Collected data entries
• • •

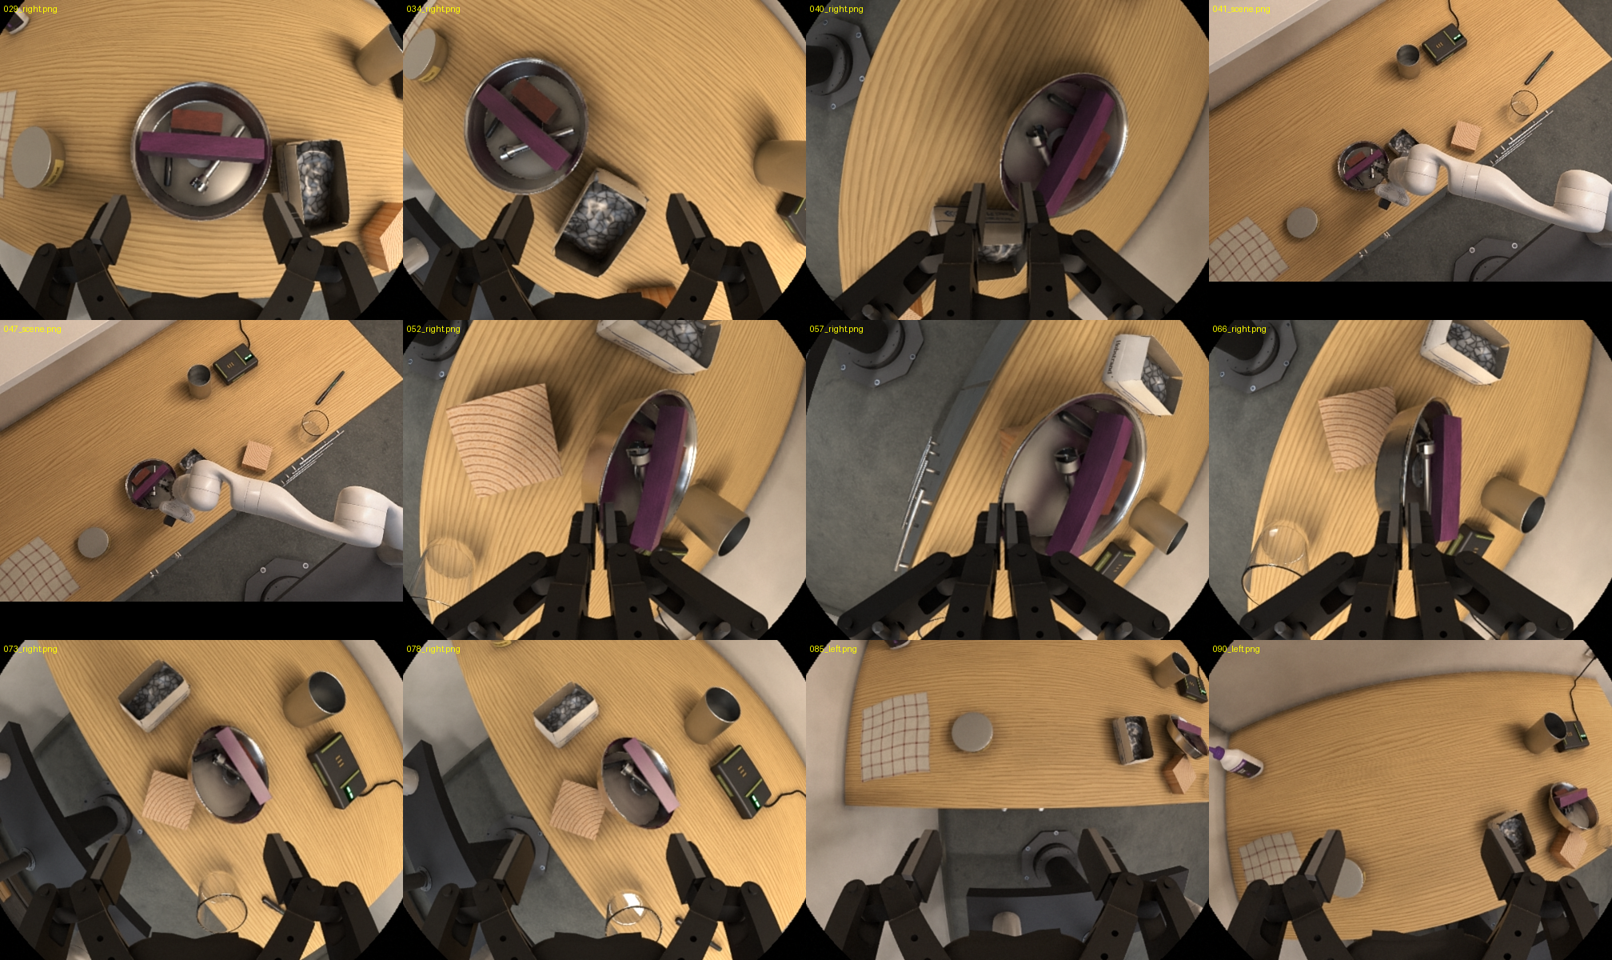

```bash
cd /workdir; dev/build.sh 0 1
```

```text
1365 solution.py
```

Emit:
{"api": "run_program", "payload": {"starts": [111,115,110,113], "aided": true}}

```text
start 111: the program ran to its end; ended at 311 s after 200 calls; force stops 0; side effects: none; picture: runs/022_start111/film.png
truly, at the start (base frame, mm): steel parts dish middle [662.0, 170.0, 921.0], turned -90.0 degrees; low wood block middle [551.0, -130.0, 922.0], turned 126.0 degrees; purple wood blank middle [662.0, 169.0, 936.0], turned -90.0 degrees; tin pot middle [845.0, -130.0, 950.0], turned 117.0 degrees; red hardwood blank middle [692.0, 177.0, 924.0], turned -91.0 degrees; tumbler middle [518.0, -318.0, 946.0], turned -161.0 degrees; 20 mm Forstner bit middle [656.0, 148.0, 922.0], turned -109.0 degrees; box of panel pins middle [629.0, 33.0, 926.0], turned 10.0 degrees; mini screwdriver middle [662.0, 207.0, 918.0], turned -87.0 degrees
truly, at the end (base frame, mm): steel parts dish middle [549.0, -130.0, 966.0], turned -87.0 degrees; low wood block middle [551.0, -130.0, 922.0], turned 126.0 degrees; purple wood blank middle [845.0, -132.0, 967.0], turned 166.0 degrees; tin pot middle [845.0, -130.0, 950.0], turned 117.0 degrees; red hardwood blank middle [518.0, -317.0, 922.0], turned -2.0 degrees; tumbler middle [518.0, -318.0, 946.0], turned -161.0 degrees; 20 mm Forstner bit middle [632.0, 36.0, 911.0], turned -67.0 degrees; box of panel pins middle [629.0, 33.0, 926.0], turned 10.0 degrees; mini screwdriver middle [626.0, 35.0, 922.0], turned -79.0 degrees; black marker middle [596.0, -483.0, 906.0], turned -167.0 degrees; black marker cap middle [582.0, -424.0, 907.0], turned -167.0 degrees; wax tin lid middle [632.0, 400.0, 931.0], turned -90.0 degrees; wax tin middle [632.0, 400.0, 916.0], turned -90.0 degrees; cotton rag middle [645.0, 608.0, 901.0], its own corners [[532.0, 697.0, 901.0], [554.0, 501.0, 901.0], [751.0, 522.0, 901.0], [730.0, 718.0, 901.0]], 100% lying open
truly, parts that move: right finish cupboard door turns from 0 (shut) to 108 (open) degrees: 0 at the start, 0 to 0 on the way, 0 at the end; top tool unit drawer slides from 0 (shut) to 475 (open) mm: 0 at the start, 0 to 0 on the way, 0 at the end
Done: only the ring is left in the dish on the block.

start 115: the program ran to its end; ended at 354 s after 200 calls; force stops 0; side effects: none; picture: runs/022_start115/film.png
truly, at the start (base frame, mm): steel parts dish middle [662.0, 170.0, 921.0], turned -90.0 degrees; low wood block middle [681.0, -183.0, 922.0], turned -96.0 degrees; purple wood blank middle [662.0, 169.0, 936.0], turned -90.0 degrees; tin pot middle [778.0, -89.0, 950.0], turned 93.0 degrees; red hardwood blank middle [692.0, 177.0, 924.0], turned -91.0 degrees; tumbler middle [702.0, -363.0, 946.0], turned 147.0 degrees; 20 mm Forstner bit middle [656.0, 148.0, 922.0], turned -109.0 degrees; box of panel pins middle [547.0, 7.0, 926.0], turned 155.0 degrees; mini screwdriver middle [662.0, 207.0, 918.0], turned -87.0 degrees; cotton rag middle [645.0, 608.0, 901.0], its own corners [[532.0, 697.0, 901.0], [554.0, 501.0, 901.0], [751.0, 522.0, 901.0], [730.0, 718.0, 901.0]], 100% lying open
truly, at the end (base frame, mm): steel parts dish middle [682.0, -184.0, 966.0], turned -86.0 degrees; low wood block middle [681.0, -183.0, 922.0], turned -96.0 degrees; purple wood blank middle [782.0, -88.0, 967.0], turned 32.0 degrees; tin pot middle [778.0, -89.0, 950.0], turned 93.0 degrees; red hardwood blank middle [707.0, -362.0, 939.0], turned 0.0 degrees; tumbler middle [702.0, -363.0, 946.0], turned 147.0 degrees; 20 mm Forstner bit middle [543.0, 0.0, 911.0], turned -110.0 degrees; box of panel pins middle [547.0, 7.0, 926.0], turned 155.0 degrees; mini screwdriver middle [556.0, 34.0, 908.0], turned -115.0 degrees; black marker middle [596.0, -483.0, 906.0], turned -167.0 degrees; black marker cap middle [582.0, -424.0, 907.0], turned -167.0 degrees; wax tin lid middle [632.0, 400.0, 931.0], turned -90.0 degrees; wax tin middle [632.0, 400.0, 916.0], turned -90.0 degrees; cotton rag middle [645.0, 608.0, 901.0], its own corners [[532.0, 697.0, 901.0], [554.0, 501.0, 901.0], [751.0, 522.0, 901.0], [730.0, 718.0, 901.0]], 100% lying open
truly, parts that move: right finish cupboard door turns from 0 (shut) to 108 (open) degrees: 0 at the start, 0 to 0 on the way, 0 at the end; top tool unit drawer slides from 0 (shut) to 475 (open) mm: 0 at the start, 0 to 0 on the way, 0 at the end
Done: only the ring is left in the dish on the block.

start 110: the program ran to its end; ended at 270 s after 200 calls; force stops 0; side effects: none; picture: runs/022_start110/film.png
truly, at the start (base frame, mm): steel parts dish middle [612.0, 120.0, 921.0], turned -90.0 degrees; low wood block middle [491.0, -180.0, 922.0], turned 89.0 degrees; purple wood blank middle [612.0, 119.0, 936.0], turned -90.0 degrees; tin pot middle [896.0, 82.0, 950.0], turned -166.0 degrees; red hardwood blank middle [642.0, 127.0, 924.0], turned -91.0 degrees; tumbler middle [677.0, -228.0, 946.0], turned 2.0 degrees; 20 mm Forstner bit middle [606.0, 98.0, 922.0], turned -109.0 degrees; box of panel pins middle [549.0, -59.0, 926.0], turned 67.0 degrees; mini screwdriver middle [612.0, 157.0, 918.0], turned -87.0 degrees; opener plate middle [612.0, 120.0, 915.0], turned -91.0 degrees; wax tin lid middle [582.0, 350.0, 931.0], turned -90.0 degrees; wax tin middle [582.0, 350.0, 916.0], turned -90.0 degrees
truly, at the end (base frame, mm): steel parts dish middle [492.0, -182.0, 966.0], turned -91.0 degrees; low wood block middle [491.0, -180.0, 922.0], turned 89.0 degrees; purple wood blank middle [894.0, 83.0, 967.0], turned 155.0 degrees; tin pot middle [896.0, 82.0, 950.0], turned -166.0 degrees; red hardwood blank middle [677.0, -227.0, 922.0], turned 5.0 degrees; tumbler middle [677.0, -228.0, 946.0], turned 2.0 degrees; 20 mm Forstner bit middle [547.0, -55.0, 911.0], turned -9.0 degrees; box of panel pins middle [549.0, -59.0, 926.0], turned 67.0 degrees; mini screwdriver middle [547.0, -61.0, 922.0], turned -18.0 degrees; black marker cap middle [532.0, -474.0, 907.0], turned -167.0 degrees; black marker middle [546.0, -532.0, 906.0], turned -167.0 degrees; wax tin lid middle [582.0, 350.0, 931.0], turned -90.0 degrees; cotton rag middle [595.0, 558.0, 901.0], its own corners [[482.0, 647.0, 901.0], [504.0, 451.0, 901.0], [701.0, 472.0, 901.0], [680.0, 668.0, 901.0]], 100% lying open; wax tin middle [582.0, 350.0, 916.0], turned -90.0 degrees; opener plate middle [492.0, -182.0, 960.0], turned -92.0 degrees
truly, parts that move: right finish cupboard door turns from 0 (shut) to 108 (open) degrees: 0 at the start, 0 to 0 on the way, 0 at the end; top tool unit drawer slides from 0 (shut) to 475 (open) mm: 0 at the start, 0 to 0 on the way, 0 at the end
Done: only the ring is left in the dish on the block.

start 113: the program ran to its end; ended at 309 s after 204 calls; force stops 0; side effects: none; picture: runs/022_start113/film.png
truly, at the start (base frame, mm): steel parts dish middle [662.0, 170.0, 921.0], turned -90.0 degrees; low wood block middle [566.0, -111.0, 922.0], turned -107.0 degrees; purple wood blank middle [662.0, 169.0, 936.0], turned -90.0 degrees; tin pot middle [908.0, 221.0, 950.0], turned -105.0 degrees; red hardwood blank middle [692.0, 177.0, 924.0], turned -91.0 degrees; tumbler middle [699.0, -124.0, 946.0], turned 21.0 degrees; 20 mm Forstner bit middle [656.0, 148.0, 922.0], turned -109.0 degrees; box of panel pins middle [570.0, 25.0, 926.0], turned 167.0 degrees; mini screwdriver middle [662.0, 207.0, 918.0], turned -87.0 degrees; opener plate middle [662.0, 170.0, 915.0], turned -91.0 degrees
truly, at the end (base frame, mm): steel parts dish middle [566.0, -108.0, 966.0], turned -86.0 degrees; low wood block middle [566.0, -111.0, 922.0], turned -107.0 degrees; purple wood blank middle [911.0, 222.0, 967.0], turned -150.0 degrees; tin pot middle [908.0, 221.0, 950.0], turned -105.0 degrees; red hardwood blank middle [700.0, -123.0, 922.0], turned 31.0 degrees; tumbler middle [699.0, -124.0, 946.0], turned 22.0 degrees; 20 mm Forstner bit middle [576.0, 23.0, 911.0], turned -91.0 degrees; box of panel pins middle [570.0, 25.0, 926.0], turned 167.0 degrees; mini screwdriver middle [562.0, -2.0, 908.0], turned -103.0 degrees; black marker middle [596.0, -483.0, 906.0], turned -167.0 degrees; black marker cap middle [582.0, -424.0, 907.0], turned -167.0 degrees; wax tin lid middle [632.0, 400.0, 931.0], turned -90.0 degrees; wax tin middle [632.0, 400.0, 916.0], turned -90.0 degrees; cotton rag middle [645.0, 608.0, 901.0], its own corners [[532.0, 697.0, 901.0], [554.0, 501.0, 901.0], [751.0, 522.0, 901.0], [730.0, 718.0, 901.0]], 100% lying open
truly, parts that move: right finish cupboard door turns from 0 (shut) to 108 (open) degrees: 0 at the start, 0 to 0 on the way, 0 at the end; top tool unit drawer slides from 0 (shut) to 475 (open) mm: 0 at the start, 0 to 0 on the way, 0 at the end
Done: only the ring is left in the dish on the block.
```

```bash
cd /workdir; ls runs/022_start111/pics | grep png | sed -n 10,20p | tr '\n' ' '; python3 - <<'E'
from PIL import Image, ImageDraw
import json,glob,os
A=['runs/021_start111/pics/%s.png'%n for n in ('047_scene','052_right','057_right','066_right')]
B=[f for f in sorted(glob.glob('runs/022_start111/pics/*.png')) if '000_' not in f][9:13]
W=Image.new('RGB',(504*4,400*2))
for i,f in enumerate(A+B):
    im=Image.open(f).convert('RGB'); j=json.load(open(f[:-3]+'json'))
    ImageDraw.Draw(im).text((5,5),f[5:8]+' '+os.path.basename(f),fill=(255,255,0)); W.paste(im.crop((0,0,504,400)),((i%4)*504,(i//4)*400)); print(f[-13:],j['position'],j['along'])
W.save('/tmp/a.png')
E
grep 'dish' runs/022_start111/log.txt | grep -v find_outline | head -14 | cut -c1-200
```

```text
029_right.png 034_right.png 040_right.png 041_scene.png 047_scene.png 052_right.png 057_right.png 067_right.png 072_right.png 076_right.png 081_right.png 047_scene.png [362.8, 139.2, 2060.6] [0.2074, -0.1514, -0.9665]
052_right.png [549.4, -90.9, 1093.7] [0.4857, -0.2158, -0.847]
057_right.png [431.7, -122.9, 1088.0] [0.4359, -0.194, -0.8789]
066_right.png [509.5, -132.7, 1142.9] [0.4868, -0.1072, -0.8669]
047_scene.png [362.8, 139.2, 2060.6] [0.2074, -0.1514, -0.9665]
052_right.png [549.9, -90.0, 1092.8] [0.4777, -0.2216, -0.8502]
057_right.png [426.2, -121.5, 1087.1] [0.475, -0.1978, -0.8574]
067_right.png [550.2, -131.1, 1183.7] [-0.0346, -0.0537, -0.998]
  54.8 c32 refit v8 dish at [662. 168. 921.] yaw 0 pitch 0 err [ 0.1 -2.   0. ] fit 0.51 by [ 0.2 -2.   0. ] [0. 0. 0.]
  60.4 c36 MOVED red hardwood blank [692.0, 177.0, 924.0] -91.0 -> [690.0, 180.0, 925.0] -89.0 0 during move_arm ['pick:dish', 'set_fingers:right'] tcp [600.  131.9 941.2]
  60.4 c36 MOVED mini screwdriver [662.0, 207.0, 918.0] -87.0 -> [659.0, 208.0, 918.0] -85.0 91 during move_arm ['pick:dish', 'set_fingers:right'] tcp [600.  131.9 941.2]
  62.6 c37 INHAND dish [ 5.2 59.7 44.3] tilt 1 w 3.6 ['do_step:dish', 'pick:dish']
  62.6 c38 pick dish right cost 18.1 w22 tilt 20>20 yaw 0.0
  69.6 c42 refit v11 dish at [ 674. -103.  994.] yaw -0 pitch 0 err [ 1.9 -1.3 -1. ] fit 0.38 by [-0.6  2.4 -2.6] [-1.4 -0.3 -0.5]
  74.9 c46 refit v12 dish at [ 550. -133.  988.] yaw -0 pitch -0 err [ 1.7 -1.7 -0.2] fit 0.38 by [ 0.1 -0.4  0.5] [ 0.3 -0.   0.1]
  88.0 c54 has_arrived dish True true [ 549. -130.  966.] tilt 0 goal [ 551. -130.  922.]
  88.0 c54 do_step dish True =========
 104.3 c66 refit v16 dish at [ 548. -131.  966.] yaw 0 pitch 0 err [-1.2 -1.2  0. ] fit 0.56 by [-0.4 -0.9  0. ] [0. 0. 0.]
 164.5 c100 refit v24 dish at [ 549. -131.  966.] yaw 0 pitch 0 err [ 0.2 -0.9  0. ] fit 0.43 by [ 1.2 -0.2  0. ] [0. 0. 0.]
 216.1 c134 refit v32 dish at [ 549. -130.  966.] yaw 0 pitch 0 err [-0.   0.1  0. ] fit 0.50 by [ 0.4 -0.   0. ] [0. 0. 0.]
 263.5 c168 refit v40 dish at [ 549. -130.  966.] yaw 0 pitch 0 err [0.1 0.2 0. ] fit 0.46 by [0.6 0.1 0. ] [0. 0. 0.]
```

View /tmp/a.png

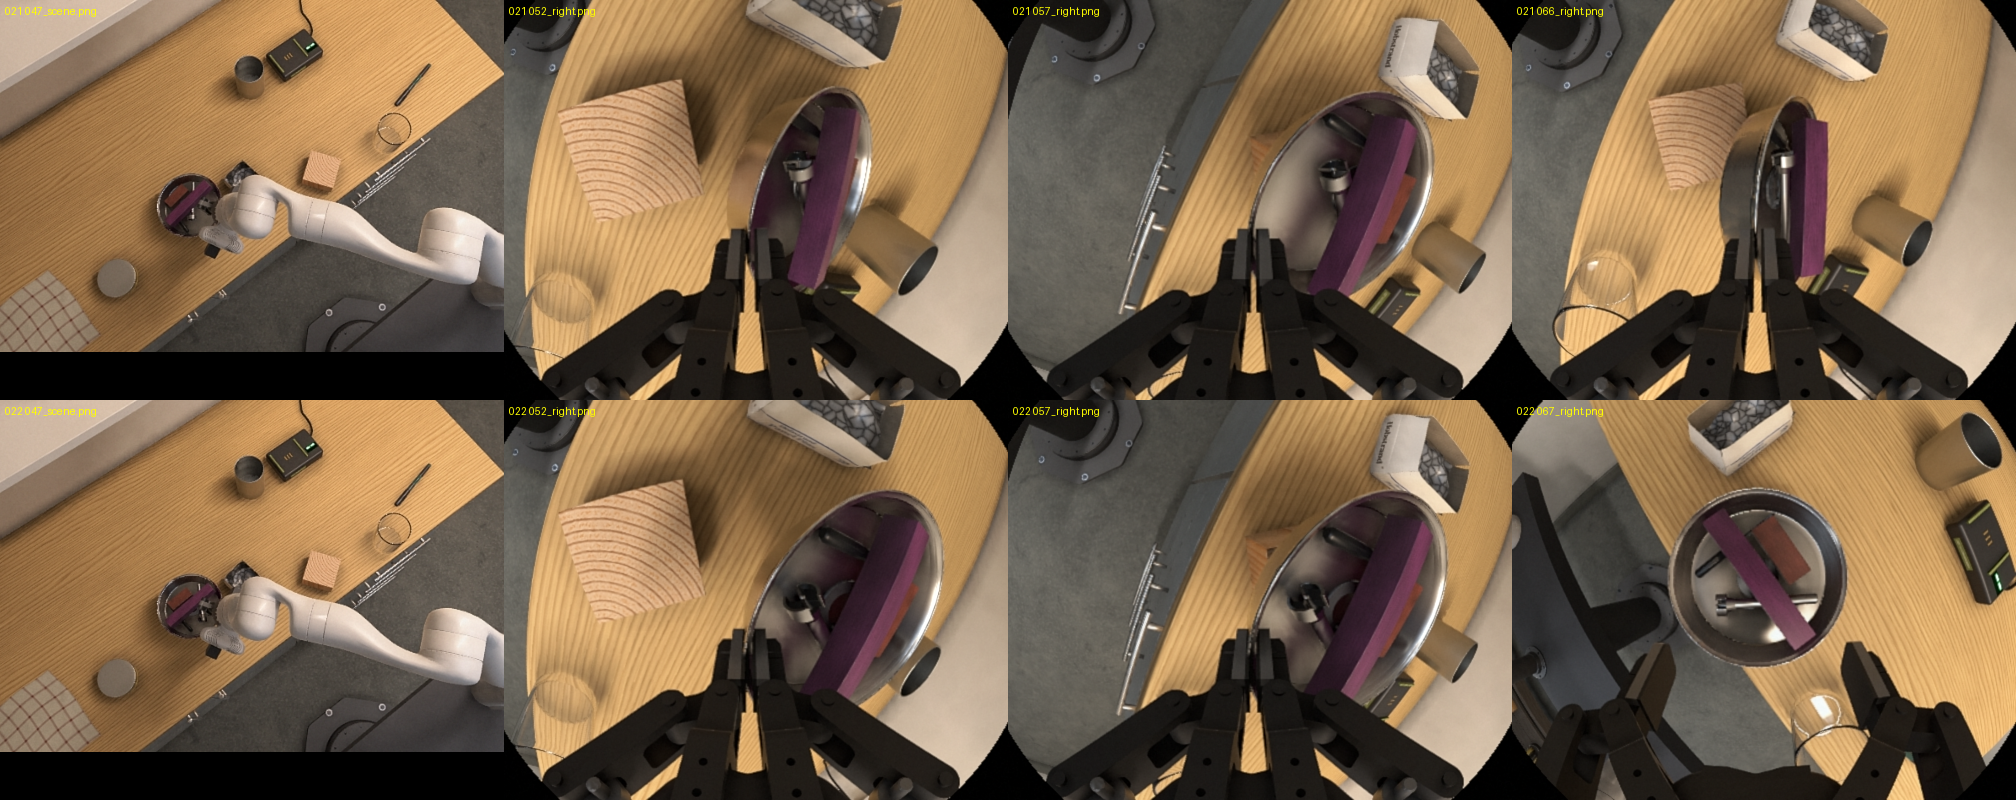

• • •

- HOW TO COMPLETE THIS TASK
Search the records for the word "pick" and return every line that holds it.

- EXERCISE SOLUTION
  60.4 c36 MOVED red hardwood blank [692.0, 177.0, 924.0] -91.0 -> [690.0, 180.0, 925.0] -89.0 0 during move_arm ['pick:dish', 'set_fingers:right'] tcp [600.  131.9 941.2]
  60.4 c36 MOVED mini screwdriver [662.0, 207.0, 918.0] -87.0 -> [659.0, 208.0, 918.0] -85.0 91 during move_arm ['pick:dish', 'set_fingers:right'] tcp [600.  131.9 941.2]
  62.6 c37 INHAND dish [ 5.2 59.7 44.3] tilt 1 w 3.6 ['do_step:dish', 'pick:dish']
  62.6 c38 pick dish right cost 18.1 w22 tilt 20>20 yaw 0.0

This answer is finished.